10. Heath Herring vs. Yoshihiro Nakao
K-1 “Premium 2005 Dynamite!!” | Dec. 31, 2005


Yes, we know it is not actually a “fight” per se. In fact, it might be the most watched and fabled no contest in MMA history. When Nakao took on former Pride Fighting Championships heavyweight title challenger Herring at K-1 “Dynamite!!” on New Year’s Eve in 2005, he was an unbeaten-but-unremarkable wrestler and hardly noteworthy. This changed forever during the pre-fight staredown, as Nakao inexplicably decided to mock the colorful cowboy from Texas by kissing him on the lips.

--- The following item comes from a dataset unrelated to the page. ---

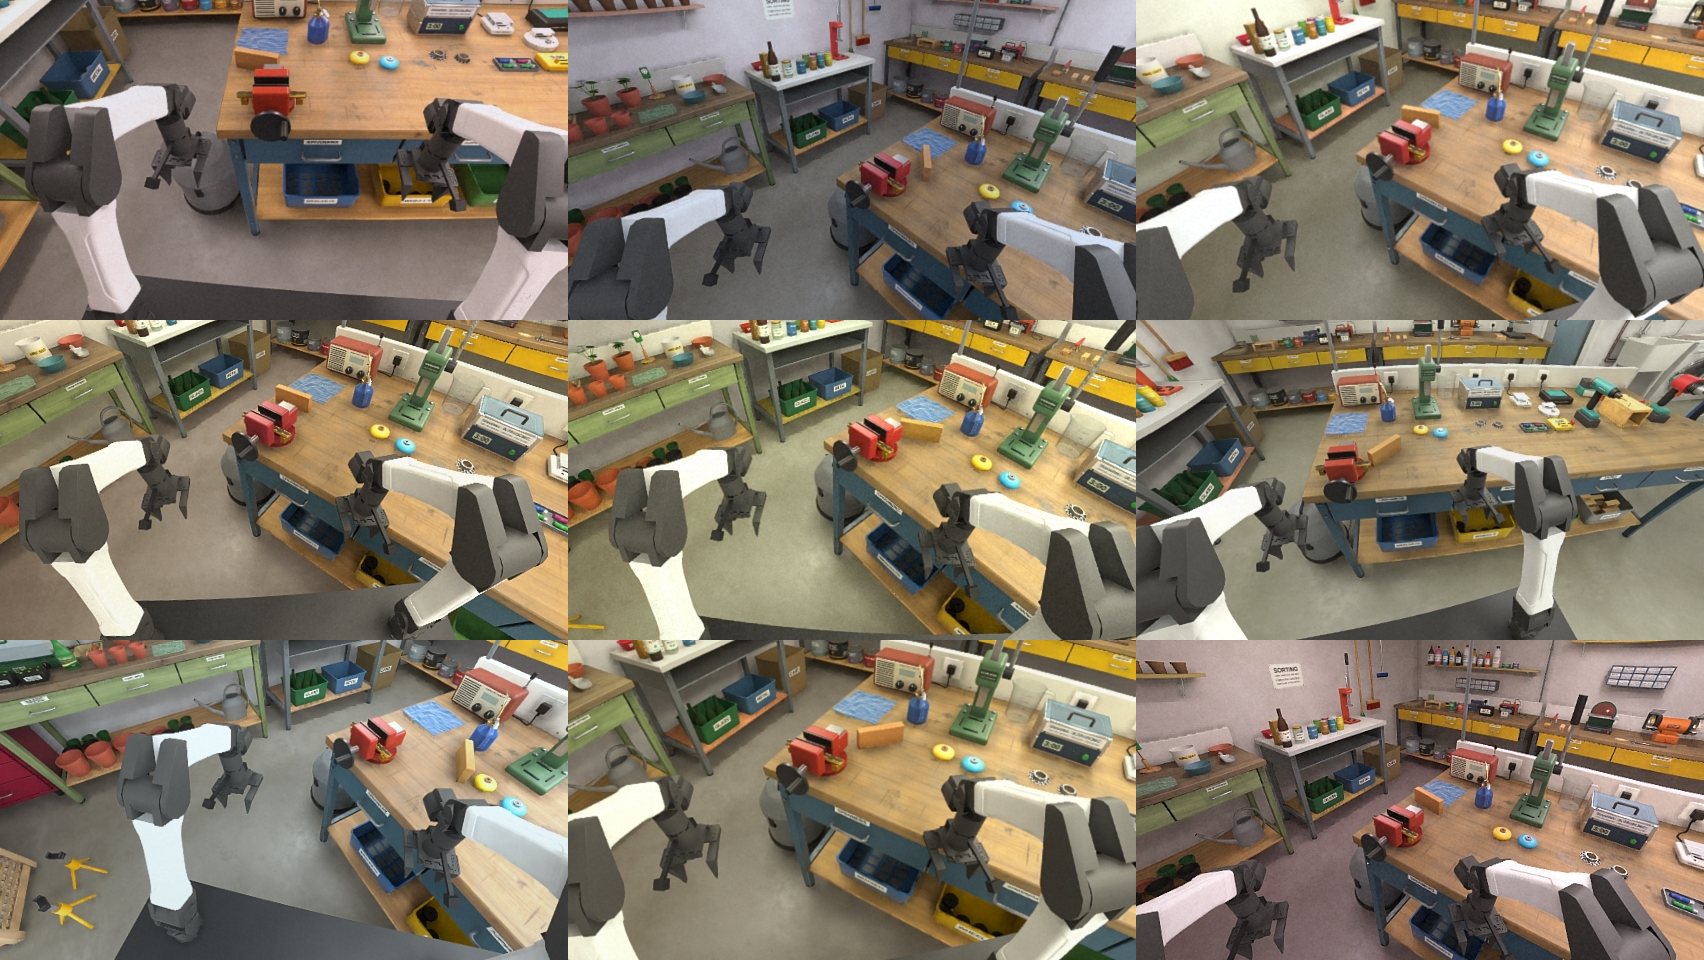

After the smooch, there was a Matrix time-type moment where Nakao smugly smirked in Herring’s face. This ended abruptly when Herring suddenly cocked back and leveled Nakao with a right hook that sent the Japanese fighter’s head in a concussive spiral. Nakao hit the mat, unconscious and stiff as a board, and had to be stretchered from the ring. While he lay supine, Herring infamously defended his actions to K-1 officials: “He tried to kiss me on the lips like a homosexual. I’m not gay? I’m not gay!?”

Herring was initially disqualified in the bout, but after sober reflection, K-1 parent company Fight Entertainment Group decided that both Nakao’s kiss and Herring’s sucker shot were fouls; plus, the bout had not formally started. That notwithstanding, the shocking absurdity of the scene became an instant viral sensation. Thanks to YouTube and the Break.coms of the world, Nakao-Herring is probably one of the most watched MMA “fights” ever. Nakao even adopted “Kiss” as his nickname and has spent the last seven years milking the fact that he got clobbered for obnoxiously kissing an opposing athlete.

Basically, Nakao-Herring is the stuff of which New Year’s Eve in Japan is made.